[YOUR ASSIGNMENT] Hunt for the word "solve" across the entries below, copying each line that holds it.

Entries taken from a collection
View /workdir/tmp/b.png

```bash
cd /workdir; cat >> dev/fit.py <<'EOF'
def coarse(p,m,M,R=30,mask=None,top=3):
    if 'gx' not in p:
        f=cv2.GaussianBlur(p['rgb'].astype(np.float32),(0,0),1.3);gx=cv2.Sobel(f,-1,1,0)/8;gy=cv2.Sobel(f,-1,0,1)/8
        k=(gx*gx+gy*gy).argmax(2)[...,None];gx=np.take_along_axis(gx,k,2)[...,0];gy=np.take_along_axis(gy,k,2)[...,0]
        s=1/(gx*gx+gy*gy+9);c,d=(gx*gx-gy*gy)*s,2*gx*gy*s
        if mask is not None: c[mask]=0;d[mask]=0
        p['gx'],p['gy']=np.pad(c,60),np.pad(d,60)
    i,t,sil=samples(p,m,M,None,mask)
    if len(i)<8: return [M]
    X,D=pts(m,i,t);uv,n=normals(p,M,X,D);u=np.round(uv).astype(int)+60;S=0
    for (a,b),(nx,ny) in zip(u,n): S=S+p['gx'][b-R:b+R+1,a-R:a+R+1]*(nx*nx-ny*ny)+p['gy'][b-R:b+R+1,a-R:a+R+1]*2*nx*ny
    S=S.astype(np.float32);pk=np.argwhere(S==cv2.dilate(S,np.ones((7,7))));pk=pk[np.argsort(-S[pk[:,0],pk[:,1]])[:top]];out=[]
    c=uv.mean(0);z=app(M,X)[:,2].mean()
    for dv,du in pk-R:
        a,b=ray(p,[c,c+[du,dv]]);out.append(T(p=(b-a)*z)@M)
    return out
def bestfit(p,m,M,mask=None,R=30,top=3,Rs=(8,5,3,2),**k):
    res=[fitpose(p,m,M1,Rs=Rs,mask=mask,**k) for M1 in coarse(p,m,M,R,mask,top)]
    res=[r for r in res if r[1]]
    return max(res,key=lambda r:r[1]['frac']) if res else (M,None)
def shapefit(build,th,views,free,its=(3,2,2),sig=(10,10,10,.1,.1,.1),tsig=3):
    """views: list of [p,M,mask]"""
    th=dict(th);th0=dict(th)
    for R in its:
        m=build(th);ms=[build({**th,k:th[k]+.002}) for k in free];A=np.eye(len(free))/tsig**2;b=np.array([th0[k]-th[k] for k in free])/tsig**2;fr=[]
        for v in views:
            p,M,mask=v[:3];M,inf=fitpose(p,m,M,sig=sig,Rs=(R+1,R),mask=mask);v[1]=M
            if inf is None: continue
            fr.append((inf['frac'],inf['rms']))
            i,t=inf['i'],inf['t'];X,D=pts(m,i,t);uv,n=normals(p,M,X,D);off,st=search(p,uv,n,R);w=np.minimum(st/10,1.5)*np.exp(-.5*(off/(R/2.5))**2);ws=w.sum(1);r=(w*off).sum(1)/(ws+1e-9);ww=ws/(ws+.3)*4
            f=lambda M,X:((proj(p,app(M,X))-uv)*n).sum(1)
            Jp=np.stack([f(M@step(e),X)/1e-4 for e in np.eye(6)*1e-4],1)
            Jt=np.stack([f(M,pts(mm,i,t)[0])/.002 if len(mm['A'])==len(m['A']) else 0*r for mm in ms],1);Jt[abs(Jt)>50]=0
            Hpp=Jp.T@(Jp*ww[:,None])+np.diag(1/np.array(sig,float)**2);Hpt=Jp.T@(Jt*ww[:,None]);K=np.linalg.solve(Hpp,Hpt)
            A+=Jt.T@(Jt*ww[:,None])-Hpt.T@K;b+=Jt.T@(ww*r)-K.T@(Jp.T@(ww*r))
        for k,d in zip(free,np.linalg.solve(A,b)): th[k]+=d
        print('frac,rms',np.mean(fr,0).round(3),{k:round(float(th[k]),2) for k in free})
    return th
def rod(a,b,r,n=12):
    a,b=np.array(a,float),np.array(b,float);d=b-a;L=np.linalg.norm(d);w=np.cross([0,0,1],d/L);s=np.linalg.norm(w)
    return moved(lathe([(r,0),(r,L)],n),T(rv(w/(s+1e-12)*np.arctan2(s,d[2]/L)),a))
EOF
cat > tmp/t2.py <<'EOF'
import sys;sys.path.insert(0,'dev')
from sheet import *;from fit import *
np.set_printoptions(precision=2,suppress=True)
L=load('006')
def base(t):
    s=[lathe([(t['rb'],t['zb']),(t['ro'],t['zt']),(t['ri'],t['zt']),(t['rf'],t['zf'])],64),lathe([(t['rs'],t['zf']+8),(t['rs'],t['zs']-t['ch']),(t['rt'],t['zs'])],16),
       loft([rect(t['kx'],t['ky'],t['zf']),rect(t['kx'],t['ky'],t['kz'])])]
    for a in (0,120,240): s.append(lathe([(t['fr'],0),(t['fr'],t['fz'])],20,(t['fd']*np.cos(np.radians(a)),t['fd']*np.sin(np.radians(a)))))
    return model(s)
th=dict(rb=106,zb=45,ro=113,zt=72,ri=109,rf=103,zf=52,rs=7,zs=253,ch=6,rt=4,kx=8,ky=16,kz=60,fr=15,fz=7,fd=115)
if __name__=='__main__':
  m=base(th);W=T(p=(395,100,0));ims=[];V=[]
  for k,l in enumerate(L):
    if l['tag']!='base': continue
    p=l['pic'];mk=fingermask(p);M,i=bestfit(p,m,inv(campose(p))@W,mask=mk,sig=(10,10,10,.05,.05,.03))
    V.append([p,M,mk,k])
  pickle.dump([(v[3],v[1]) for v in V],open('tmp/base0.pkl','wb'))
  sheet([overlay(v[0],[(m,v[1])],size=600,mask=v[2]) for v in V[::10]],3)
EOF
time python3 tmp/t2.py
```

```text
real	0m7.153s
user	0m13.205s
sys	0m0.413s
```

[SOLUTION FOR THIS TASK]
            Hpp=Jp.T@(Jp*ww[:,None])+np.diag(1/np.array(sig,float)**2);Hpt=Jp.T@(Jt*ww[:,None]);K=np.linalg.solve(Hpp,Hpt)
        for k,d in zip(free,np.linalg.solve(A,b)): th[k]+=d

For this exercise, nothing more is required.